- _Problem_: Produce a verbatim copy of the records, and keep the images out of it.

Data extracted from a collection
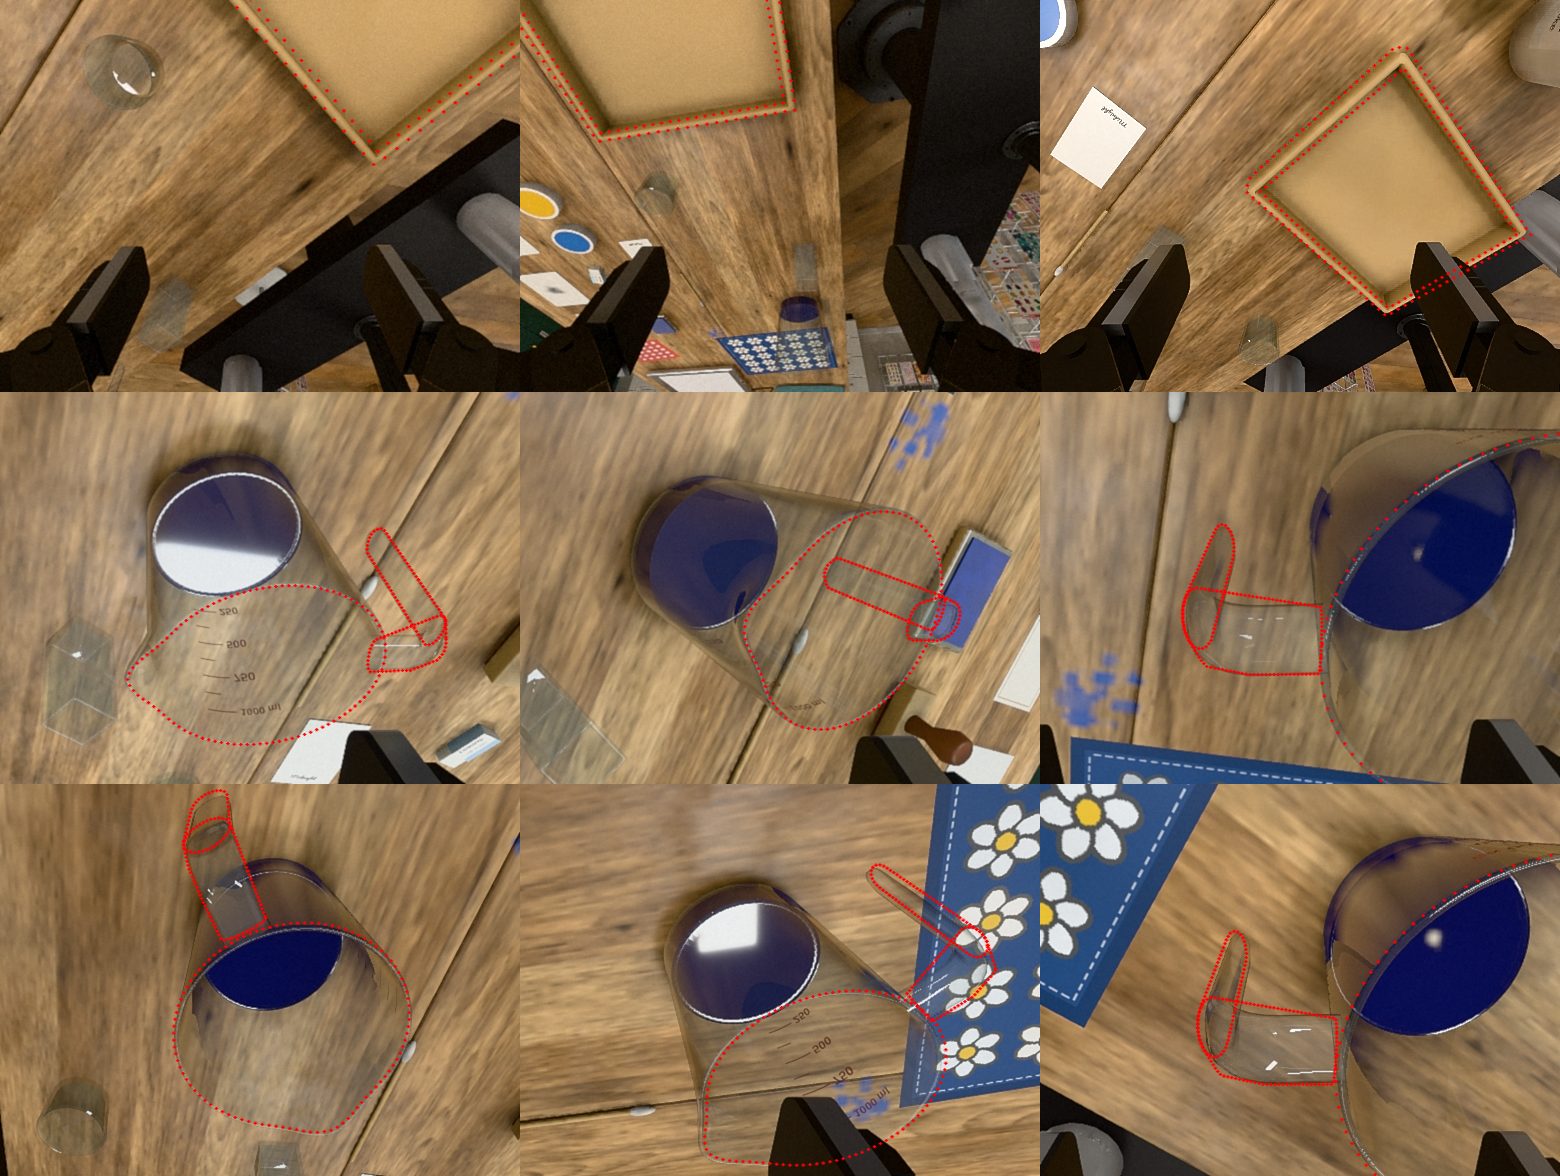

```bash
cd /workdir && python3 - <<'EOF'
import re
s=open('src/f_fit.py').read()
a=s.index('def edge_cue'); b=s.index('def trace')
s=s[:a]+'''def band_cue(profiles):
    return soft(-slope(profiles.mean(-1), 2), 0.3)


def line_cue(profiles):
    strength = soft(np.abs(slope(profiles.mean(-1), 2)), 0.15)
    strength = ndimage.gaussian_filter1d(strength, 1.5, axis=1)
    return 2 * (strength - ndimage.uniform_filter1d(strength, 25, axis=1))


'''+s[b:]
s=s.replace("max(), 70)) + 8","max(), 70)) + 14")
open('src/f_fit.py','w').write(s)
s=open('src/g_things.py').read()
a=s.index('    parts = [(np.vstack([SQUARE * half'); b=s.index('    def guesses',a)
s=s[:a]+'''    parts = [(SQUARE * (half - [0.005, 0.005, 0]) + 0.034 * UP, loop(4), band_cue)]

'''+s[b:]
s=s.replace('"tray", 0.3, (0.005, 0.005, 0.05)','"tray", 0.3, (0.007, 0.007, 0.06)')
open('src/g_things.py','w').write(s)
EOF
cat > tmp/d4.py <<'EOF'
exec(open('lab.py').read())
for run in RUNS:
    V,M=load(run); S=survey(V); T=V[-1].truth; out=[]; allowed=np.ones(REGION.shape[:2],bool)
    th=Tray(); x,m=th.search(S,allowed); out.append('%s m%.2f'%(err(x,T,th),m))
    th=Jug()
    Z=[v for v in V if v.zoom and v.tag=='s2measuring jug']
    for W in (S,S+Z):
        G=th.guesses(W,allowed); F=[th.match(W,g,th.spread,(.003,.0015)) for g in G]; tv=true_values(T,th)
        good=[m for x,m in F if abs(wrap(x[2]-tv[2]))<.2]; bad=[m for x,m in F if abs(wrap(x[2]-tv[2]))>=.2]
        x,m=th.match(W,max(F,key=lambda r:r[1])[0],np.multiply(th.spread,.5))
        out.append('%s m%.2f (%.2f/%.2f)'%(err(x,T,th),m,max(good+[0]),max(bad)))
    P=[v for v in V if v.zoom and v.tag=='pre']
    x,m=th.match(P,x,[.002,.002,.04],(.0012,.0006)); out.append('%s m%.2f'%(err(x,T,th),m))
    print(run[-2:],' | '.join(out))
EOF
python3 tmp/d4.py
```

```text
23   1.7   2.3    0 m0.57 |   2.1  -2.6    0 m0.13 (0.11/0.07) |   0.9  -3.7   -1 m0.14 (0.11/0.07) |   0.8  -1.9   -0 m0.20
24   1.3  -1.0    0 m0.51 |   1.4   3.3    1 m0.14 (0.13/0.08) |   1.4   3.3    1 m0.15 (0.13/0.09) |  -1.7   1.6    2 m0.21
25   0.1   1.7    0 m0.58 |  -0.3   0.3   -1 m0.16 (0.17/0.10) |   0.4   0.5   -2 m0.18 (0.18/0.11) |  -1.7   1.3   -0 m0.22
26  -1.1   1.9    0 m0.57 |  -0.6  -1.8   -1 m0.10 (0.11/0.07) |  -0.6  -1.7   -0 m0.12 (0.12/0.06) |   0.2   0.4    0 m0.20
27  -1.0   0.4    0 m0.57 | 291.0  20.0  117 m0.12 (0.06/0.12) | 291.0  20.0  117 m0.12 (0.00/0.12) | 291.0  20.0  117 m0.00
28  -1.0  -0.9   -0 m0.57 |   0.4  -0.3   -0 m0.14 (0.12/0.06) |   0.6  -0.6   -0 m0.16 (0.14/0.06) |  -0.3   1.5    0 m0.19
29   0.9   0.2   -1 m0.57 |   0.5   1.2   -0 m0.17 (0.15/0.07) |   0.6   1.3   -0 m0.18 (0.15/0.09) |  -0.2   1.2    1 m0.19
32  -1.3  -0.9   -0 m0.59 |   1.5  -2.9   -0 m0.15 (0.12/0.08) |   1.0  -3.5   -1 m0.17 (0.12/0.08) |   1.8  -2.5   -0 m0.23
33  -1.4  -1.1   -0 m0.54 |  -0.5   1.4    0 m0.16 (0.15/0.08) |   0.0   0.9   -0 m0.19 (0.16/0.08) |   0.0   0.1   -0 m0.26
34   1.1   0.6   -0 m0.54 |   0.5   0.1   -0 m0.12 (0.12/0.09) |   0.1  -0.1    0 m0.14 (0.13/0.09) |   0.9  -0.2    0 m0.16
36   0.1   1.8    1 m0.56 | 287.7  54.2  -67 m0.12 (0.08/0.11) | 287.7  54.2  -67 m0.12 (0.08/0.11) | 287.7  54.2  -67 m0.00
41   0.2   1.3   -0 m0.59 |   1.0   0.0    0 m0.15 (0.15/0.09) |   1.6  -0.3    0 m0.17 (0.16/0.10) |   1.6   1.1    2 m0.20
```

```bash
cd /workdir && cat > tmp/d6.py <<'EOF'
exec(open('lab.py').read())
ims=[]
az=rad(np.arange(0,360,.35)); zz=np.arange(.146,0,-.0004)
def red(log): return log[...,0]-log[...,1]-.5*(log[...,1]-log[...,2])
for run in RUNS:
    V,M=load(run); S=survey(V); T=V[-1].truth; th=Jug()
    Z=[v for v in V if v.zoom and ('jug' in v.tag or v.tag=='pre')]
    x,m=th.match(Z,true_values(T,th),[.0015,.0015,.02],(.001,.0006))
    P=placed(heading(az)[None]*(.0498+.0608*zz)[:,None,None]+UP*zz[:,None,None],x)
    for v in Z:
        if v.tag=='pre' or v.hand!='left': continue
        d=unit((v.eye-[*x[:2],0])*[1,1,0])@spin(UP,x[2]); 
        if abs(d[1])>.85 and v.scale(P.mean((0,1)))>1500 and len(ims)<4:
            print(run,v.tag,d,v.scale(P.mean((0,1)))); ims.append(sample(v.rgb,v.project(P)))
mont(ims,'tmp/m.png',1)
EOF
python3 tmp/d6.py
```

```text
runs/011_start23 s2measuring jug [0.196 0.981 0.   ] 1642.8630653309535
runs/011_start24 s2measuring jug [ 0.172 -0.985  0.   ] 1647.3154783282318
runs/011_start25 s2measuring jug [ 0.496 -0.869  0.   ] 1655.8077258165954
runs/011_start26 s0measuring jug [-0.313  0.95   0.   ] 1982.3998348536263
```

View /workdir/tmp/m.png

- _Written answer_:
```bash
cd /workdir && python3 - <<'EOF'
import re
s=open('src/f_fit.py').read()
a=s.index('def edge_cue'); b=s.index('def trace')
s=s[:a]+'''def band_cue(profiles):
    return soft(-slope(profiles.mean(-1), 2), 0.3)


def line_cue(profiles):
    strength = soft(np.abs(slope(profiles.mean(-1), 2)), 0.15)
    strength = ndimage.gaussian_filter1d(strength, 1.5, axis=1)
    return 2 * (strength - ndimage.uniform_filter1d(strength, 25, axis=1))


'''+s[b:]
s=s.replace("max(), 70)) + 8","max(), 70)) + 14")
open('src/f_fit.py','w').write(s)
s=open('src/g_things.py').read()
a=s.index('    parts = [(np.vstack([SQUARE * half'); b=s.index('    def guesses',a)
s=s[:a]+'''    parts = [(SQUARE * (half - [0.005, 0.005, 0]) + 0.034 * UP, loop(4), band_cue)]

'''+s[b:]
s=s.replace('"tray", 0.3, (0.005, 0.005, 0.05)','"tray", 0.3, (0.007, 0.007, 0.06)')
open('src/g_things.py','w').write(s)
EOF
cat > tmp/d4.py <<'EOF'
exec(open('lab.py').read())
for run in RUNS:
    V,M=load(run); S=survey(V); T=V[-1].truth; out=[]; allowed=np.ones(REGION.shape[:2],bool)
    th=Tray(); x,m=th.search(S,allowed); out.append('%s m%.2f'%(err(x,T,th),m))
    th=Jug()
    Z=[v for v in V if v.zoom and v.tag=='s2measuring jug']
    for W in (S,S+Z):
        G=th.guesses(W,allowed); F=[th.match(W,g,th.spread,(.003,.0015)) for g in G]; tv=true_values(T,th)
        good=[m for x,m in F if abs(wrap(x[2]-tv[2]))<.2]; bad=[m for x,m in F if abs(wrap(x[2]-tv[2]))>=.2]
        x,m=th.match(W,max(F,key=lambda r:r[1])[0],np.multiply(th.spread,.5))
        out.append('%s m%.2f (%.2f/%.2f)'%(err(x,T,th),m,max(good+[0]),max(bad)))
    P=[v for v in V if v.zoom and v.tag=='pre']
    x,m=th.match(P,x,[.002,.002,.04],(.0012,.0006)); out.append('%s m%.2f'%(err(x,T,th),m))
    print(run[-2:],' | '.join(out))
EOF
python3 tmp/d4.py
```

```text
23   1.7   2.3    0 m0.57 |   2.1  -2.6    0 m0.13 (0.11/0.07) |   0.9  -3.7   -1 m0.14 (0.11/0.07) |   0.8  -1.9   -0 m0.20
24   1.3  -1.0    0 m0.51 |   1.4   3.3    1 m0.14 (0.13/0.08) |   1.4   3.3    1 m0.15 (0.13/0.09) |  -1.7   1.6    2 m0.21
25   0.1   1.7    0 m0.58 |  -0.3   0.3   -1 m0.16 (0.17/0.10) |   0.4   0.5   -2 m0.18 (0.18/0.11) |  -1.7   1.3   -0 m0.22
26  -1.1   1.9    0 m0.57 |  -0.6  -1.8   -1 m0.10 (0.11/0.07) |  -0.6  -1.7   -0 m0.12 (0.12/0.06) |   0.2   0.4    0 m0.20
27  -1.0   0.4    0 m0.57 | 291.0  20.0  117 m0.12 (0.06/0.12) | 291.0  20.0  117 m0.12 (0.00/0.12) | 291.0  20.0  117 m0.00
28  -1.0  -0.9   -0 m0.57 |   0.4  -0.3   -0 m0.14 (0.12/0.06) |   0.6  -0.6   -0 m0.16 (0.14/0.06) |  -0.3   1.5    0 m0.19
29   0.9   0.2   -1 m0.57 |   0.5   1.2   -0 m0.17 (0.15/0.07) |   0.6   1.3   -0 m0.18 (0.15/0.09) |  -0.2   1.2    1 m0.19
32  -1.3  -0.9   -0 m0.59 |   1.5  -2.9   -0 m0.15 (0.12/0.08) |   1.0  -3.5   -1 m0.17 (0.12/0.08) |   1.8  -2.5   -0 m0.23
33  -1.4  -1.1   -0 m0.54 |  -0.5   1.4    0 m0.16 (0.15/0.08) |   0.0   0.9   -0 m0.19 (0.16/0.08) |   0.0   0.1   -0 m0.26
34   1.1   0.6   -0 m0.54 |   0.5   0.1   -0 m0.12 (0.12/0.09) |   0.1  -0.1    0 m0.14 (0.13/0.09) |   0.9  -0.2    0 m0.16
36   0.1   1.8    1 m0.56 | 287.7  54.2  -67 m0.12 (0.08/0.11) | 287.7  54.2  -67 m0.12 (0.08/0.11) | 287.7  54.2  -67 m0.00
41   0.2   1.3   -0 m0.59 |   1.0   0.0    0 m0.15 (0.15/0.09) |   1.6  -0.3    0 m0.17 (0.16/0.10) |   1.6   1.1    2 m0.20
```

```bash
cd /workdir && cat > tmp/d6.py <<'EOF'
exec(open('lab.py').read())
ims=[]
az=rad(np.arange(0,360,.35)); zz=np.arange(.146,0,-.0004)
def red(log): return log[...,0]-log[...,1]-.5*(log[...,1]-log[...,2])
for run in RUNS:
    V,M=load(run); S=survey(V); T=V[-1].truth; th=Jug()
    Z=[v for v in V if v.zoom and ('jug' in v.tag or v.tag=='pre')]
    x,m=th.match(Z,true_values(T,th),[.0015,.0015,.02],(.001,.0006))
    P=placed(heading(az)[None]*(.0498+.0608*zz)[:,None,None]+UP*zz[:,None,None],x)
    for v in Z:
        if v.tag=='pre' or v.hand!='left': continue
        d=unit((v.eye-[*x[:2],0])*[1,1,0])@spin(UP,x[2]); 
        if abs(d[1])>.85 and v.scale(P.mean((0,1)))>1500 and len(ims)<4:
            print(run,v.tag,d,v.scale(P.mean((0,1)))); ims.append(sample(v.rgb,v.project(P)))
mont(ims,'tmp/m.png',1)
EOF
python3 tmp/d6.py
```

```text
runs/011_start23 s2measuring jug [0.196 0.981 0.   ] 1642.8630653309535
runs/011_start24 s2measuring jug [ 0.172 -0.985  0.   ] 1647.3154783282318
runs/011_start25 s2measuring jug [ 0.496 -0.869  0.   ] 1655.8077258165954
runs/011_start26 s0measuring jug [-0.313  0.95   0.   ] 1982.3998348536263
```

View /workdir/tmp/m.png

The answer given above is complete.